Recently I had a revelation that brought me back to the source of my Self.  I had made a journey that began by walking away from a belief; a simple phrase that I have come to realize is a large piece of my strong corner stone. This is a phrase I literally carried with me on a pin, which I wore on my jacket when I was about the age of 16.  As I allowed myself to move closer to worldly influences and further from this belief I lead myself down a path of trials, challenges, learning, and ultimately Self-Love. It is at this place of Love where my magnificent journey has come full circle.  I have grown to a more complete awareness of what this belief means.  I now know that I had to go on the journey I did to fully understand my Self and the deep impact this cherished belief has on me. This phrase that I am referring to, which I have rediscovered as one of my strongest personal values is, “Ask me if I care”.  Sometimes the deepest, most spiritual, and purely genuine Love for our Self is found when we whole-heartedly could not care any less.

To hear someone say “Ask me if I care” would typically raise a few eyebrows, but when we are using it in relation to taking a stance about who we are and what we are choosing to do, it is a dauntless place of Free Spirit.  Many times in life we are confronted by people who freely express their opinion, judgments, and thoughts on who we are and what we should do. Sometimes we allow these to roll thorough our mind; impacting our views and behaviors.  But, when we move closer to a position of deep Love of the Self we develop a Self-confidence that radiates a knowing of being in charge of our own destiny.  Therefore, freeing us from the care of what others think in relation to us.

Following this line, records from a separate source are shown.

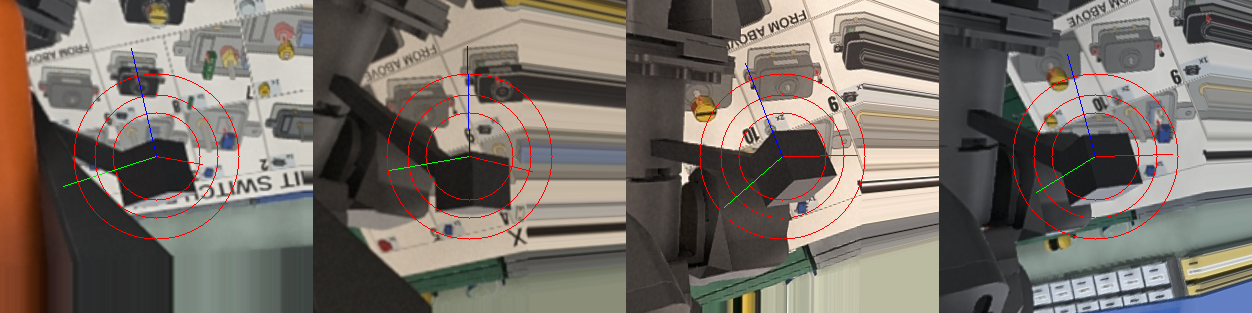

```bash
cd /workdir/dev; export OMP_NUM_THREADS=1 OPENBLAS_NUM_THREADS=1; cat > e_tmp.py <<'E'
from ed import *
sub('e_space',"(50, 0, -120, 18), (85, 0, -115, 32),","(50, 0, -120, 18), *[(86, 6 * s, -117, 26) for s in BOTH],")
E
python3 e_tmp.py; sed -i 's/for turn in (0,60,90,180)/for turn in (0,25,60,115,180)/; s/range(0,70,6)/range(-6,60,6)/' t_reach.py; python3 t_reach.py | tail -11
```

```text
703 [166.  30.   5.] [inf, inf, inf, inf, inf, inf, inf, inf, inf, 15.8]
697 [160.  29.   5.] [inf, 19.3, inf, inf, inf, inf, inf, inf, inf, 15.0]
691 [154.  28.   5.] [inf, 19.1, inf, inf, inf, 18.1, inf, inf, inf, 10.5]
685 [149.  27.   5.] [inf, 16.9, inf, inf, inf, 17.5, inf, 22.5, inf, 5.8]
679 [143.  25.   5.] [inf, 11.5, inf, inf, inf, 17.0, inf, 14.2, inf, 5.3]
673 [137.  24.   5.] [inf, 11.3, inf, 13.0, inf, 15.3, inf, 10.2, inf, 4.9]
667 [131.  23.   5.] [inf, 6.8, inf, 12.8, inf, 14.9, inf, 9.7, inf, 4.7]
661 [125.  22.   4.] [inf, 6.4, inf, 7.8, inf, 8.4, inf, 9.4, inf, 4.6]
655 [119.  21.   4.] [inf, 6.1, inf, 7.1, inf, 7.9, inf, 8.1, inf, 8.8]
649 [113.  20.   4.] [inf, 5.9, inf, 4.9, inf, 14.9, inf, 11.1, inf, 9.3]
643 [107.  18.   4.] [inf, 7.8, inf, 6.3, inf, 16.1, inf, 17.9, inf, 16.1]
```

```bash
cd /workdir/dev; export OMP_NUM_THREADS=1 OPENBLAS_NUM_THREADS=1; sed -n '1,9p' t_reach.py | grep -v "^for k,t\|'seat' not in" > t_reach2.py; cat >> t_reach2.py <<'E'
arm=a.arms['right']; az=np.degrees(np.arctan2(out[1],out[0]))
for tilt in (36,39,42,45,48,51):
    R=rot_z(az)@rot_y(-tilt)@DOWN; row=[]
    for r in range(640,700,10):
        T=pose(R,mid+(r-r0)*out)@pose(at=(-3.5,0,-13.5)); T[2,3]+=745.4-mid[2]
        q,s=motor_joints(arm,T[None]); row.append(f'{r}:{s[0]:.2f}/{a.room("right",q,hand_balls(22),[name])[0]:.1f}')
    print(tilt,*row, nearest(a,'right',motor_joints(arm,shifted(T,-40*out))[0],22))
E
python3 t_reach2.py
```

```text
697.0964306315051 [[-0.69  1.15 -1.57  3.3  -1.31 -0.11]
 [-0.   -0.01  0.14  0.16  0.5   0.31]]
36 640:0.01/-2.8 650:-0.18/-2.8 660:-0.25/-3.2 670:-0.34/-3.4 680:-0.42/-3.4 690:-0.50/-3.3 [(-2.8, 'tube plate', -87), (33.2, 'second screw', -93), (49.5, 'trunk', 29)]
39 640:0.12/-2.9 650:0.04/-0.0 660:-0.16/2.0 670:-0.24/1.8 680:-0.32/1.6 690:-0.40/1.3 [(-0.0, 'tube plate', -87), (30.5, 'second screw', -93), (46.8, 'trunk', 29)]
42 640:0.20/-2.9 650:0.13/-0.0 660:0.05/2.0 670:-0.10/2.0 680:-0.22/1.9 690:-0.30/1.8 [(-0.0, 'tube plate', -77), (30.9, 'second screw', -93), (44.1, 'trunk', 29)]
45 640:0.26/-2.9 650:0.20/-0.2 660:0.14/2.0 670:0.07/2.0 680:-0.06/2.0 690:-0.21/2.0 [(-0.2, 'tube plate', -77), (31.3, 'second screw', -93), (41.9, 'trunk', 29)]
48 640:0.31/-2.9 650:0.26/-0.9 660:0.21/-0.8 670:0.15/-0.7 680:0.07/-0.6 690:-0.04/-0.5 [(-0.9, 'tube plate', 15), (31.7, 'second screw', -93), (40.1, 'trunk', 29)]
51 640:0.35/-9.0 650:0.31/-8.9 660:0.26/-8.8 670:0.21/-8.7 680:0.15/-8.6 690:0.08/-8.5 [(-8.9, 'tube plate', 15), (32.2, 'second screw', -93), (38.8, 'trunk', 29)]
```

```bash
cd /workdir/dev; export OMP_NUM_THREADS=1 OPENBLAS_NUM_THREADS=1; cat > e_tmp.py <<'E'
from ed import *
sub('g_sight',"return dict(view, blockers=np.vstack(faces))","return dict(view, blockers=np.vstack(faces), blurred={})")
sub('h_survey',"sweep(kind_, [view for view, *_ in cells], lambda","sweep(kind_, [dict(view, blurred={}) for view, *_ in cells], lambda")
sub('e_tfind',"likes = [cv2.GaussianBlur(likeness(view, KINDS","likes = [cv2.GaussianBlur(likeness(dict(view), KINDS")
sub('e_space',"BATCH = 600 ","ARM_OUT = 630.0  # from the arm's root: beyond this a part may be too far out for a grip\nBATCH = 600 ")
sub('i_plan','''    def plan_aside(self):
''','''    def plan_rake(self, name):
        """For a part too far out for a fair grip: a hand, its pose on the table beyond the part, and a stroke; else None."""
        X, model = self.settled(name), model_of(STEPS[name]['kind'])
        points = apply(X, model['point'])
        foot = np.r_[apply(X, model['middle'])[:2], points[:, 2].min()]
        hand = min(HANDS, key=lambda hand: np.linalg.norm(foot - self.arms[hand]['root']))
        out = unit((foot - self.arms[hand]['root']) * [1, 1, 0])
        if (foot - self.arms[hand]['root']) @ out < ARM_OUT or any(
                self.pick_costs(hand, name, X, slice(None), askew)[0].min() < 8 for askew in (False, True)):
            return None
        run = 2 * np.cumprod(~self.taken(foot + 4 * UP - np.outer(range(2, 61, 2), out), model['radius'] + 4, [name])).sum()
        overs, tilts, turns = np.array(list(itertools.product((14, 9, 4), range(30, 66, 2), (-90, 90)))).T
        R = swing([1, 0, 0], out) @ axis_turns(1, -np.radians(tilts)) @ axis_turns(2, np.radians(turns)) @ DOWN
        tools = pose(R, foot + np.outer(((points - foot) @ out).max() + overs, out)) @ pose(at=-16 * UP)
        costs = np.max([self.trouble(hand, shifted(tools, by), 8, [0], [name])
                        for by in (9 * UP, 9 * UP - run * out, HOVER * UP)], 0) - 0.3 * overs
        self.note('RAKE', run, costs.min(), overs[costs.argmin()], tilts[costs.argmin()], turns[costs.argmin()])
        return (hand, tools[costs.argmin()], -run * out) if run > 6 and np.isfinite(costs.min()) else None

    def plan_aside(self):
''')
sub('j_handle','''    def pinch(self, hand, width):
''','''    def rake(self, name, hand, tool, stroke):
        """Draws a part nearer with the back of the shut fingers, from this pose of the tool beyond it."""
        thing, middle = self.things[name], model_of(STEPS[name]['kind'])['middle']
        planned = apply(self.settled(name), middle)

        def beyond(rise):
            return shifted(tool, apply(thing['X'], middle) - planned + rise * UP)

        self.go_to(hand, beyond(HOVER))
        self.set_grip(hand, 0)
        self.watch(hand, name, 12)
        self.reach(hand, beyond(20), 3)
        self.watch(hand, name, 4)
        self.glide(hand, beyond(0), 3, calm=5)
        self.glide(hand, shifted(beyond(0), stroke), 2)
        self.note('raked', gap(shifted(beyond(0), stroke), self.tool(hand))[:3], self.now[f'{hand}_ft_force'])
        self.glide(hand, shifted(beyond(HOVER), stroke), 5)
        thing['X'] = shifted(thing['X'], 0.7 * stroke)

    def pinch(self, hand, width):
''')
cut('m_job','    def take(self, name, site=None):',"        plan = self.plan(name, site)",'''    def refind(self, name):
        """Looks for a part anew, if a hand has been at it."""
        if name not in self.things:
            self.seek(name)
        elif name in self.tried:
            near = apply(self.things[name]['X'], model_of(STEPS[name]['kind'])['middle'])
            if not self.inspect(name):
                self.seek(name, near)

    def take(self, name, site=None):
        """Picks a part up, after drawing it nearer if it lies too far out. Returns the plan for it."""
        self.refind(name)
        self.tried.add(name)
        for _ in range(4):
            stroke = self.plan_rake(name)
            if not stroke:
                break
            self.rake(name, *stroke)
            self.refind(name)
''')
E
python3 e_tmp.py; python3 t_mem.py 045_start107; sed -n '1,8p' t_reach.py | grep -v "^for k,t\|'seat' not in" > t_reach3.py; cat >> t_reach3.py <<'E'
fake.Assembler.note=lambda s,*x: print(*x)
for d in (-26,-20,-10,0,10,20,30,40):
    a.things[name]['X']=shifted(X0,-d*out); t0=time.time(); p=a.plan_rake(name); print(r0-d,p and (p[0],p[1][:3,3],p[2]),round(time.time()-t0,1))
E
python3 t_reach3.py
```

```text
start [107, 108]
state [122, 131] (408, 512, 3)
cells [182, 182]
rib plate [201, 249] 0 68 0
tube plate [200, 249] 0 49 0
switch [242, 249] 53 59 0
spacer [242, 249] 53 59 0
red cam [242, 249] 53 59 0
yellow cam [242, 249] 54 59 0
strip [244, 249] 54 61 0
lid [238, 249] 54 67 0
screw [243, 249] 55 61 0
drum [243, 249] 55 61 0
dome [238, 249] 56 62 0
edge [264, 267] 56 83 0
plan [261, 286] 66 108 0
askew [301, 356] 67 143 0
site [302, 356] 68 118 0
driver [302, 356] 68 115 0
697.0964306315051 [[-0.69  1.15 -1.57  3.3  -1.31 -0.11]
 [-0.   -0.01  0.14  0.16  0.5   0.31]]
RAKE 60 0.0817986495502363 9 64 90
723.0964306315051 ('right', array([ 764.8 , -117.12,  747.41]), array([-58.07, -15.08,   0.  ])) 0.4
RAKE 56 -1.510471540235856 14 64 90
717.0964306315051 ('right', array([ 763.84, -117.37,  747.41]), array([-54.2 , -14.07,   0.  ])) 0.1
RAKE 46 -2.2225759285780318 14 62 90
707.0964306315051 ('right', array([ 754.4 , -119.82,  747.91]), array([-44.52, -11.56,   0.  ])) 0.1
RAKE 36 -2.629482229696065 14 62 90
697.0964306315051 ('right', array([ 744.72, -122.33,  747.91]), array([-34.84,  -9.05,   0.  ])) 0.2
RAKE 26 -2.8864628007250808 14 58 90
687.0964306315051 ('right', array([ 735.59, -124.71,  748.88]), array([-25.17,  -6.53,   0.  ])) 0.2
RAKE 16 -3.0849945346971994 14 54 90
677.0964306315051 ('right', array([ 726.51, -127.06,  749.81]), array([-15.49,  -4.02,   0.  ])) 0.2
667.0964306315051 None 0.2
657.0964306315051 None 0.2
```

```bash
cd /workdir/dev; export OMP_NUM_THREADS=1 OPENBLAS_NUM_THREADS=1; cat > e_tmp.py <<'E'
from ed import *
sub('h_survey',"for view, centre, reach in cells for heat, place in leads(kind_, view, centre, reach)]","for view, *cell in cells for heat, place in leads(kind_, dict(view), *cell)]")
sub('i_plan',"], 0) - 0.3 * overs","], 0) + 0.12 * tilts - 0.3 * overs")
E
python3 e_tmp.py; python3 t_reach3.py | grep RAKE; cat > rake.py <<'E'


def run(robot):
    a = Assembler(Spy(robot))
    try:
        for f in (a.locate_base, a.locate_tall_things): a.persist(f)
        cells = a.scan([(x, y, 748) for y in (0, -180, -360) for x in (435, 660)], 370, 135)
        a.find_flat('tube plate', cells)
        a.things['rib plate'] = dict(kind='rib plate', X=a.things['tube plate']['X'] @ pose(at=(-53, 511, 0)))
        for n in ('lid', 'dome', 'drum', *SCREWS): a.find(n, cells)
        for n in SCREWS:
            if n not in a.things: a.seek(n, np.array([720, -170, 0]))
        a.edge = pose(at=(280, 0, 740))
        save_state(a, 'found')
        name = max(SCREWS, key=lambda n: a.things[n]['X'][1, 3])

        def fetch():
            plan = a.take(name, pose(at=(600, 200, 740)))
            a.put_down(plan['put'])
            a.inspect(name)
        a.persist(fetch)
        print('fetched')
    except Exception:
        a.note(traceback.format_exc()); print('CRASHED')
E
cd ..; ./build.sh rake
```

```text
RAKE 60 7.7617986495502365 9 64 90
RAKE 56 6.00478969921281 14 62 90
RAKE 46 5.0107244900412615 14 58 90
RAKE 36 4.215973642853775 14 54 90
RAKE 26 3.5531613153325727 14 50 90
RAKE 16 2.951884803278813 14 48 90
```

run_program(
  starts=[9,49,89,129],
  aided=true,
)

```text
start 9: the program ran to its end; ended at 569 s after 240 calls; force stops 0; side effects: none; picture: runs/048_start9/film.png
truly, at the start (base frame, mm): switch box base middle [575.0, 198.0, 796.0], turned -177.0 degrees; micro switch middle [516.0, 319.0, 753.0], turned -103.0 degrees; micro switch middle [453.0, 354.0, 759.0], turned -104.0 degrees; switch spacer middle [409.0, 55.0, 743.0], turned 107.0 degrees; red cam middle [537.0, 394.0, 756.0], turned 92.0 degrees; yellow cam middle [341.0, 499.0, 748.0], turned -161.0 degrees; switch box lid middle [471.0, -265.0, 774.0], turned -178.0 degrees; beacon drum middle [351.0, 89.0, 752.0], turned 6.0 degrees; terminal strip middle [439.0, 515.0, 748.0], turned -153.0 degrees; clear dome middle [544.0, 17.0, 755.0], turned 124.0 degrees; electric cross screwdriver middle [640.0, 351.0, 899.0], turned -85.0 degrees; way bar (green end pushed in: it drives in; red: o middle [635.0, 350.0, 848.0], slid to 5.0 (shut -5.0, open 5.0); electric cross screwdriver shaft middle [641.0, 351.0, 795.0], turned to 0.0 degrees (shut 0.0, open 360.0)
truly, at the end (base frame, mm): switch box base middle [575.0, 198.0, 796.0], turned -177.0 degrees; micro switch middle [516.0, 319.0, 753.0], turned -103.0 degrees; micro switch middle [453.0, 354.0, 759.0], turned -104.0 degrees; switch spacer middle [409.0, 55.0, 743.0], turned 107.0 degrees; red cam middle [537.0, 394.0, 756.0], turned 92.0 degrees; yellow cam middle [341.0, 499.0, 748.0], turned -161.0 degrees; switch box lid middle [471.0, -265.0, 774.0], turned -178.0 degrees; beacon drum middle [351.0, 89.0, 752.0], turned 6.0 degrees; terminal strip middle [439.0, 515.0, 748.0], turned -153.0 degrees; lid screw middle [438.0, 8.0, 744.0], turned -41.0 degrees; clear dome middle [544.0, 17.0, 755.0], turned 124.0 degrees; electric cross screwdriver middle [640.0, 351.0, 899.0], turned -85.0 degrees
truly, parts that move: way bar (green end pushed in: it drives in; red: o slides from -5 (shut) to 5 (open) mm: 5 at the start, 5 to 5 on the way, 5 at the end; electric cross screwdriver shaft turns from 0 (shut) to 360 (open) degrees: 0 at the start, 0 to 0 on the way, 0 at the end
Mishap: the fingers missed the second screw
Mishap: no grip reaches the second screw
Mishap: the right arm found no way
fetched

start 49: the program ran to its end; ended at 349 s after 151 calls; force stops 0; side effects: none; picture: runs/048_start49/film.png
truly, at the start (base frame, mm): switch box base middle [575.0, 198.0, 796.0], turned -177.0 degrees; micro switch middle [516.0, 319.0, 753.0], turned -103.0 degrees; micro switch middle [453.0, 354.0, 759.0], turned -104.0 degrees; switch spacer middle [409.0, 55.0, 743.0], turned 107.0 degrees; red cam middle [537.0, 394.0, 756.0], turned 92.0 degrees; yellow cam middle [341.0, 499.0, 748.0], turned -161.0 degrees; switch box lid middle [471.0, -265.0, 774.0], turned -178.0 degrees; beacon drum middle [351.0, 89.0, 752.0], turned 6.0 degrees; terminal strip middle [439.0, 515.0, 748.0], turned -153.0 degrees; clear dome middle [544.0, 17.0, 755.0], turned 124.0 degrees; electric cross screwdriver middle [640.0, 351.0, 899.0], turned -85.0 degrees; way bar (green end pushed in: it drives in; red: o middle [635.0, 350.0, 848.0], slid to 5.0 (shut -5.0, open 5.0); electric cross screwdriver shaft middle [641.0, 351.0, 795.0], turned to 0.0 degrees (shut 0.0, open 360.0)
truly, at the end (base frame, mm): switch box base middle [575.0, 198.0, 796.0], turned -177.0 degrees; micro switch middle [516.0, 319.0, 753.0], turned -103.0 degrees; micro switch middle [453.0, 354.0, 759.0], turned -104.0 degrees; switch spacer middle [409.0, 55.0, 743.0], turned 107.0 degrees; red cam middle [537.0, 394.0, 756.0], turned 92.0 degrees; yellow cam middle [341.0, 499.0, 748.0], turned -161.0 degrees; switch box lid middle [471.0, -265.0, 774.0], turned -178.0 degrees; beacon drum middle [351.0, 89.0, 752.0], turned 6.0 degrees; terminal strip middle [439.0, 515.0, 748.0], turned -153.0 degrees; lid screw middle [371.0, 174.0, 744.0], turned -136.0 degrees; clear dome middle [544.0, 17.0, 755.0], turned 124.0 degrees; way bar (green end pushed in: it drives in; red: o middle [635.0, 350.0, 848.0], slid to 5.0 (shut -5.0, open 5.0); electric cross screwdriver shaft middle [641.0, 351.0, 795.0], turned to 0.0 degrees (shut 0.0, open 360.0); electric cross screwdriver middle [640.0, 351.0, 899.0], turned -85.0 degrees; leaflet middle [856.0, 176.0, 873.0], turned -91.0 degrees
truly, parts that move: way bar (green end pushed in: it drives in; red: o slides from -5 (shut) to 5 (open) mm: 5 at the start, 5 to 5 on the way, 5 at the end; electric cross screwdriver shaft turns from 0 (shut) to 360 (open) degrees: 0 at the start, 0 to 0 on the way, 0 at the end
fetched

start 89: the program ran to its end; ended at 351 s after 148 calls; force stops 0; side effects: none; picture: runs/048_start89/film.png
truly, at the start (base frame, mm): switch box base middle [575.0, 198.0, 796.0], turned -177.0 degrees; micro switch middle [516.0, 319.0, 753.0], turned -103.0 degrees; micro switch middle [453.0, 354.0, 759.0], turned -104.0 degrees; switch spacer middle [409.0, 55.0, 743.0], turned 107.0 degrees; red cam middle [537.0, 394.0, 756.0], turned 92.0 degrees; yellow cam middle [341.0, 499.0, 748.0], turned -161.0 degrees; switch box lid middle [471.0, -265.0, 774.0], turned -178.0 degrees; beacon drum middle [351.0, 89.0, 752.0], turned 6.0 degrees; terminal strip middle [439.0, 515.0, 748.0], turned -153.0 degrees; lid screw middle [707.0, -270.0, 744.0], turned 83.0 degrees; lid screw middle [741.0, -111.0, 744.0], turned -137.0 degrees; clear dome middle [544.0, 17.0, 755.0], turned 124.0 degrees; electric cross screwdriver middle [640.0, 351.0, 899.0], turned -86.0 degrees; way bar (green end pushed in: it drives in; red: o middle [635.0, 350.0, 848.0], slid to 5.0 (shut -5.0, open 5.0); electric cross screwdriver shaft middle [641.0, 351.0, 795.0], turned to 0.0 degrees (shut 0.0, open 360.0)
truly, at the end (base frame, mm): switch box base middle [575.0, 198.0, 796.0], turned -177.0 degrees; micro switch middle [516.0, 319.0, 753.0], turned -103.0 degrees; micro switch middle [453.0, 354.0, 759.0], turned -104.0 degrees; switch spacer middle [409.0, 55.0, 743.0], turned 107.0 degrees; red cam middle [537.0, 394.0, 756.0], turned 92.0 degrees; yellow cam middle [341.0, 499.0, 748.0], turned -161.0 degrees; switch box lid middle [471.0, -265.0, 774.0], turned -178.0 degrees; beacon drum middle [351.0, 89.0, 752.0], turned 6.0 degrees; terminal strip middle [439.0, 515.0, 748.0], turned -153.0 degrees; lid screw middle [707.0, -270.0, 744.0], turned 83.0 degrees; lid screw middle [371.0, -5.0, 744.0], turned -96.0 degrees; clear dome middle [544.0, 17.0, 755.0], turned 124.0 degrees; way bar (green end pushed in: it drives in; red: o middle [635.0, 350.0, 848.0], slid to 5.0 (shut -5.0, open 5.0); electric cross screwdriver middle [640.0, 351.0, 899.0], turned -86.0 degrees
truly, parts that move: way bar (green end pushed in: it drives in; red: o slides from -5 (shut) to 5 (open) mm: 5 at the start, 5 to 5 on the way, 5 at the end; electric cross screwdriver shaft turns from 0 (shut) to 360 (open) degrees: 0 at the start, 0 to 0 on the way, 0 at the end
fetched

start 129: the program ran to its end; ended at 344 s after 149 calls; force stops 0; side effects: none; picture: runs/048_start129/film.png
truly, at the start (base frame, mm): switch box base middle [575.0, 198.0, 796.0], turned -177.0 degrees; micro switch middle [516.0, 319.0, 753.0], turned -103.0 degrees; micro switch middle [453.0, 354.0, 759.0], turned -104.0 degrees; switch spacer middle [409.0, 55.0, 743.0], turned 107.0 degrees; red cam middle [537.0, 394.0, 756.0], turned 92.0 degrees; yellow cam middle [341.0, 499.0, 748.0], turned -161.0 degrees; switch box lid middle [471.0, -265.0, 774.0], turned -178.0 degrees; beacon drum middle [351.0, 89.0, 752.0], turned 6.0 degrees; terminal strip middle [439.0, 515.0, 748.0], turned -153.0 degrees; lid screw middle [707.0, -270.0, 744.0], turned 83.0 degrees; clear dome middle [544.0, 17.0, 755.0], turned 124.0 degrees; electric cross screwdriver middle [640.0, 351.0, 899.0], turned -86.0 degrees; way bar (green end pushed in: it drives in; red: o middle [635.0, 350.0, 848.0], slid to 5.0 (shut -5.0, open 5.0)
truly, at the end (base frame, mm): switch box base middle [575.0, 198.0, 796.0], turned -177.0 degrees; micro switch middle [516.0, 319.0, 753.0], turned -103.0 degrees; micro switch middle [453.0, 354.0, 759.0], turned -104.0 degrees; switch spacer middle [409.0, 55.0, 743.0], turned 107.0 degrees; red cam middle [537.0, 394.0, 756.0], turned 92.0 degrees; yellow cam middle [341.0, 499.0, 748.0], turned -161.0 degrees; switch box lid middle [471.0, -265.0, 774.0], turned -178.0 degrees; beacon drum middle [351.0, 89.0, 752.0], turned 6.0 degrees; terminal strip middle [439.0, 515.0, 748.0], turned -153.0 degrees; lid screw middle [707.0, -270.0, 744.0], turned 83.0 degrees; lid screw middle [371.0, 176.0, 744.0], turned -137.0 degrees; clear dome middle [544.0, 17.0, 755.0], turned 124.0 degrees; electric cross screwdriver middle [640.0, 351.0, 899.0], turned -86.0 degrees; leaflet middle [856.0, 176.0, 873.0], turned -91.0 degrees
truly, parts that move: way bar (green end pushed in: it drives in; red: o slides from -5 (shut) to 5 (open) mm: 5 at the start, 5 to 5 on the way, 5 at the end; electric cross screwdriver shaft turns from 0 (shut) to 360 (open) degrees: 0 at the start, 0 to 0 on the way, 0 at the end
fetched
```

Having the power over our own destiny creates us into the ultimate Free Spirit.  Knowing this power, we are recharged from our internal locust of control.  This internal locust of control means that everything that we impact and influence, everything we are and will become is completely at our own mastery.  Having this mastery gives us the focus that it is our life to live how we choose, rather than living for the approval of others.  This grants us a release from the desire of wanting the acceptance of others.  Being void of this desire, we can easily move forward without many of the blocks we once had.

With the freedom to move forward with more ease, we can begin to do more of what we love, we can feel free to express more of who we are, and we will be in a place of endless Self-discovery.  This Self-discovery transforms us as we evolve further into knowing our Self and applying that knowing of who we are in order to live an authentic life of peace, bliss, avidity, and Love.

Whether we have it on a pin or use it as an affirmation, “Ask me if I care” is a powerful statement.  When it is originating from a place of deep Love for our Self, it brings us to a spiritual place of release and bliss, while having a strong connection of being true to who we are.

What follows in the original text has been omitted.